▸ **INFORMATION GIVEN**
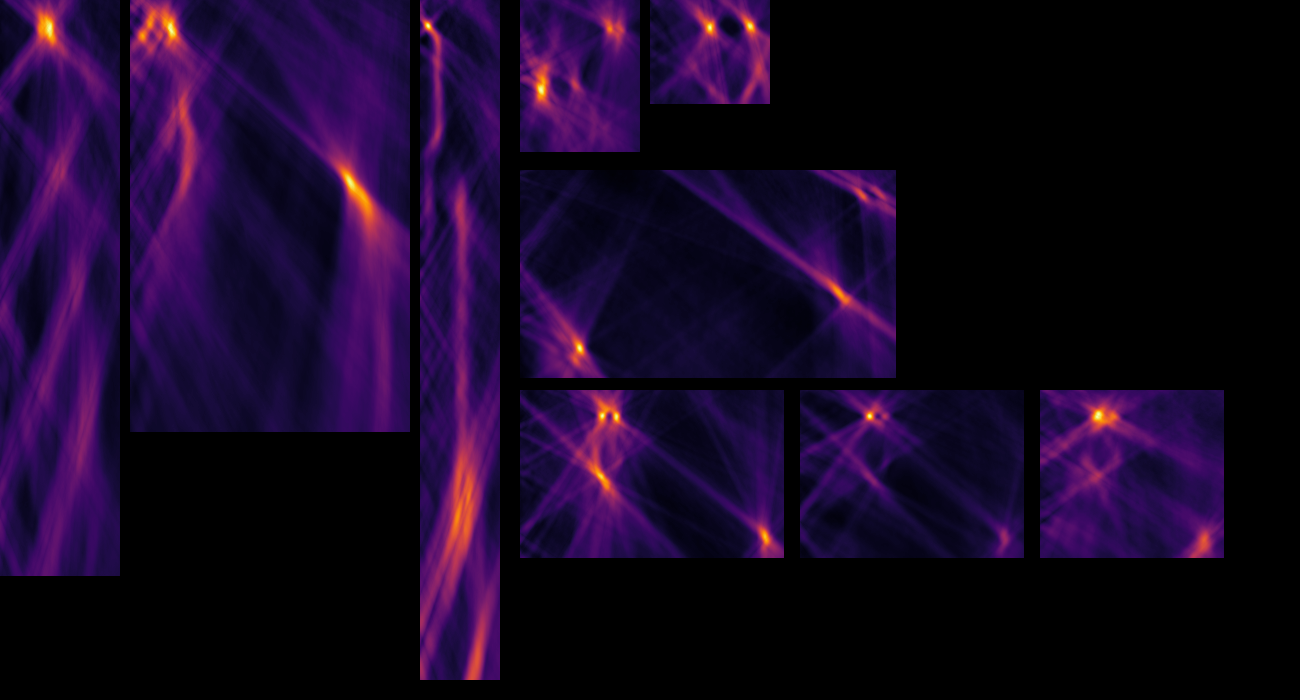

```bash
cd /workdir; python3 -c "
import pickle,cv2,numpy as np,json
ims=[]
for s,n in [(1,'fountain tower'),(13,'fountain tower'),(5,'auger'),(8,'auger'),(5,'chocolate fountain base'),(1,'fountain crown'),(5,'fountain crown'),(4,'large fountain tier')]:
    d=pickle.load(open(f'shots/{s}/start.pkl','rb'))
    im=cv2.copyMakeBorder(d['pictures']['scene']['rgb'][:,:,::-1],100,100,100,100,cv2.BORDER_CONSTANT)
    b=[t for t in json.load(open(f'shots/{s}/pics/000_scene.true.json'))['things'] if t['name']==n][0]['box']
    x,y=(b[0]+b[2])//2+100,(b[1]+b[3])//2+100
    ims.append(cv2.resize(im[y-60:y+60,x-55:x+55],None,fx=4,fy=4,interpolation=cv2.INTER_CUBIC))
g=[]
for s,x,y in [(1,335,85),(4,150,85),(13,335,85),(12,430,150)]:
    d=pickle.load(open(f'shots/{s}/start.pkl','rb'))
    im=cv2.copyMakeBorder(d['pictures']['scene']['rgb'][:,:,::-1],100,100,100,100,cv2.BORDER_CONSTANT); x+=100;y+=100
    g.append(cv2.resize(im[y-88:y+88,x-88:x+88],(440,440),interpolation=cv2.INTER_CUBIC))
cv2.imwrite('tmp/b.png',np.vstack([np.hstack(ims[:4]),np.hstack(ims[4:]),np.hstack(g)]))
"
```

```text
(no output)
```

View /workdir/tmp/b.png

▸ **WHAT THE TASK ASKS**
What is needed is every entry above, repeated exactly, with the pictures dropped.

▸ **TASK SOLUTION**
```bash
cd /workdir; python3 -c "
import pickle,cv2,numpy as np,json
ims=[]
for s,n in [(1,'fountain tower'),(13,'fountain tower'),(5,'auger'),(8,'auger'),(5,'chocolate fountain base'),(1,'fountain crown'),(5,'fountain crown'),(4,'large fountain tier')]:
    d=pickle.load(open(f'shots/{s}/start.pkl','rb'))
    im=cv2.copyMakeBorder(d['pictures']['scene']['rgb'][:,:,::-1],100,100,100,100,cv2.BORDER_CONSTANT)
    b=[t for t in json.load(open(f'shots/{s}/pics/000_scene.true.json'))['things'] if t['name']==n][0]['box']
    x,y=(b[0]+b[2])//2+100,(b[1]+b[3])//2+100
    ims.append(cv2.resize(im[y-60:y+60,x-55:x+55],None,fx=4,fy=4,interpolation=cv2.INTER_CUBIC))
g=[]
for s,x,y in [(1,335,85),(4,150,85),(13,335,85),(12,430,150)]:
    d=pickle.load(open(f'shots/{s}/start.pkl','rb'))
    im=cv2.copyMakeBorder(d['pictures']['scene']['rgb'][:,:,::-1],100,100,100,100,cv2.BORDER_CONSTANT); x+=100;y+=100
    g.append(cv2.resize(im[y-88:y+88,x-88:x+88],(440,440),interpolation=cv2.INTER_CUBIC))
cv2.imwrite('tmp/b.png',np.vstack([np.hstack(ims[:4]),np.hstack(ims[4:]),np.hstack(g)]))
"
```

```text
(no output)
```

View /workdir/tmp/b.png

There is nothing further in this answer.